Destroyed giant hornet nest in Washington


Spokane, Washington (AP) — Washington officials said Thursday that they had destroyed the first giant Asian wasp nest of the season near the town of Brain on the Canadian border.

The Washington State Department of Agriculture said it had eradicated the nest on Wednesday.

The nest is located at the foot of a dead Hannoki tree in the countryside of Whatcom County, about two miles (3 km) from the nest eradicated by authorities last October, from where residents reported live sightings of Asian giants. It was about 1/4 mile away. Wasp on August 11th. The site is about a quarter mile from the Canadian border.

The giant hornet is sometimes called the murderous wasp because it preys on other bees.

The giant hornet is the largest wasp in the world and is not native to North America. They prey on bees and other insects. They can make a mass attack on the bee hive and destroy it within hours. Wasps were first detected in the United States in 2019, when wasps were reported in Whatcom County.

Insects 2 inches long (5 cm long) threaten honeybees and native wasp species. Although not particularly aggressive to humans, their stings are very painful and can be killed, although they are rarely repeatedly stung.

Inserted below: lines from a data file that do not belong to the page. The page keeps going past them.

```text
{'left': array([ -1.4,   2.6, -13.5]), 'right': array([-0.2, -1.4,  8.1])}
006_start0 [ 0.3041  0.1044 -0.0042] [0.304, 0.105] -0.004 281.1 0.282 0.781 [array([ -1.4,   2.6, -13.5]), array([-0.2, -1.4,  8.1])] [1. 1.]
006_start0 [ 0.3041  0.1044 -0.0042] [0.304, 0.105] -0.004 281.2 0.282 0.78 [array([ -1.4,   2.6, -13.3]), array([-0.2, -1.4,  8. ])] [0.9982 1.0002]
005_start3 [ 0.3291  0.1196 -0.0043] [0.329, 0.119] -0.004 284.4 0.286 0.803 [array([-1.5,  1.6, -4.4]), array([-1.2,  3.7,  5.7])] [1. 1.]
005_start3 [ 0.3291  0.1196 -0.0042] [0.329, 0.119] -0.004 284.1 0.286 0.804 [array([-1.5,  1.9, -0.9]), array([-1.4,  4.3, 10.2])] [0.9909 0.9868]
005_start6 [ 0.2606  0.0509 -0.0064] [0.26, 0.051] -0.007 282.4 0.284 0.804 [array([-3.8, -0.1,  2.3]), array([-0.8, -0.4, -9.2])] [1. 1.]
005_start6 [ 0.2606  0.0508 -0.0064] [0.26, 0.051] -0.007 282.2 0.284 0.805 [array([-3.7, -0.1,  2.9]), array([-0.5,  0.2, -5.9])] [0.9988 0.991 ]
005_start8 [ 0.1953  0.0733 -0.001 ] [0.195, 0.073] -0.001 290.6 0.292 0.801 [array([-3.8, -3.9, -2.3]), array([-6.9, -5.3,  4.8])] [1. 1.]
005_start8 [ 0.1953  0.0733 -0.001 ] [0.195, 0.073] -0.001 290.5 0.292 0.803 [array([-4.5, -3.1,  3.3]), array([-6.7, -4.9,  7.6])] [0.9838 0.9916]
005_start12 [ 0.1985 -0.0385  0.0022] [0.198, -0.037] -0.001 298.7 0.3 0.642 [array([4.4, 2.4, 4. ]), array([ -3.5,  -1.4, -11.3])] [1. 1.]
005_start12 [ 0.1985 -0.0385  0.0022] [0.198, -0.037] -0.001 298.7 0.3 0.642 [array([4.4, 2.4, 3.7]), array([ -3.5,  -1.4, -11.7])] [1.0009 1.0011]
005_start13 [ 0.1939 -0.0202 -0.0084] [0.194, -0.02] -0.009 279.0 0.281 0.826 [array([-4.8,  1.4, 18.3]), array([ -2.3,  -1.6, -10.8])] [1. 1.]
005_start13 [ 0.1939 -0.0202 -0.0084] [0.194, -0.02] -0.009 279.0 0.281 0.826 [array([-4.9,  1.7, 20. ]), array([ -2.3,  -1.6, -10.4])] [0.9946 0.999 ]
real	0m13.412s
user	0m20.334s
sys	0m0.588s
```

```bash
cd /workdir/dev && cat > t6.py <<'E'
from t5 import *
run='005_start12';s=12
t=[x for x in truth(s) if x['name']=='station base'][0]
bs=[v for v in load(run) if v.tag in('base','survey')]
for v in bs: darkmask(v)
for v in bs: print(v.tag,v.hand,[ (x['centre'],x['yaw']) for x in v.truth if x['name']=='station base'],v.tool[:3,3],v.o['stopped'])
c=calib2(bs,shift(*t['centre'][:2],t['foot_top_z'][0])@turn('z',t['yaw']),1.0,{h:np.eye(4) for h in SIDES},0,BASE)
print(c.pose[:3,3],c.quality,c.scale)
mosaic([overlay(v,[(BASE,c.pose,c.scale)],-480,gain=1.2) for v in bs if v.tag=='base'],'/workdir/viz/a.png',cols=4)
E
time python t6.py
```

State workers in hazmat suits began eradication on Wednesday by vacuuming 113 wasps from their nests. The team then began removing the bark and rotten trees near the roots of the alder trees. Removing the tree revealed that Hornets had excavated the interior of the tree to create space for a nest of nine layers of combs.

The part of the tree with the nest was cut out and taken to the Washington State University Extension in Bellingham for further analysis. The nest itself contained about 1,500 wasps at various stages of development.

WSDA entomologist Sven Spichiger said: “We expect there to be more nests there, and thus hope to find them before they can spawn a new queen.”